China has long been reluctant to lean too hard on Kim's regime, concerned that doing so could create a refugee crisis on its border. However, the official suggested that Pyongyang might have crossed a line with Monday's nuclear test, which occurred not far from the Chinese border.

"At this level of Chinese irritation, this is historic," the official said. "Normally, the Chinese urge us not to react. But they are reaching a point where they could be agreeable to using more of their own weight" (Landler/Sanger, New York Times, May 29).

U.S. Defense Secretary Robert Gates today said China's unusually vocal expressions of dissatisfaction with North Korea might be due to the fact that Monday's explosion caught Beijing by surprise, the Wall Street Journal reported.

"Just based on what the Chinese government has said publicly, they're clearly pretty unhappy about the nuclear test in particular, and they weren't very happy about the missile test, either," Gates said.

He emphasized the importance of Beijing's cooperation in supporting an effective international response, but added that he doesn't want to "put the burden solely on China."

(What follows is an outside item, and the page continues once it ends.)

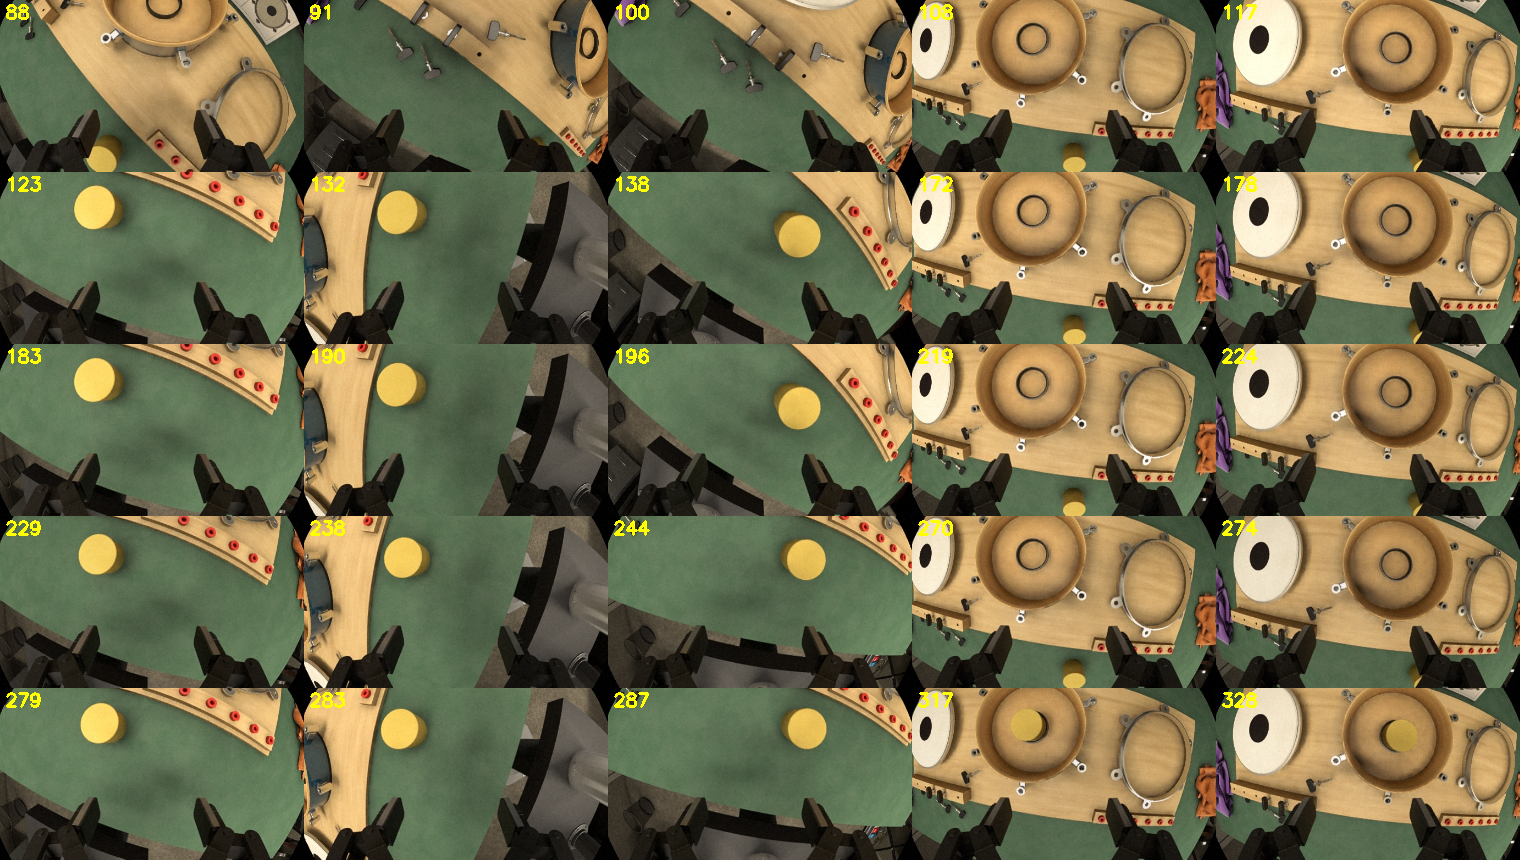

"The reality is while China has more influence probably than anybody else on North Korea, I believe that influence has its limits," Gates said. "It is important for the Chinese to be a part of any effort to try to deal with these issues" (Peter Spiegel, Wall Street Journal, May 28).

Gates tomorrow is slated to address a conference in Singapore on Asian security, where he is also expected to confer privately with regional allies about an international response to the North Korean actions.

While preparing for the so-called “Shangri-La Dialogue,” sponsored by the International Institute for Strategic Studies, “this was not a large topic for the agenda,” a senior defense official told Global Security Newswire this week. In the wake of the tests, “I think it’s safe to say that this will be discussed in detail and extensively at the Shangri-La Dialogue, in addition to all the other things that we planned on talking about,” the official said in a Wednesday interview.

The conference presentations are to address a wide array of issues, to include cooperative defense measures, military technology, and energy and food security (Elaine M. Grossman, Global Security Newswire).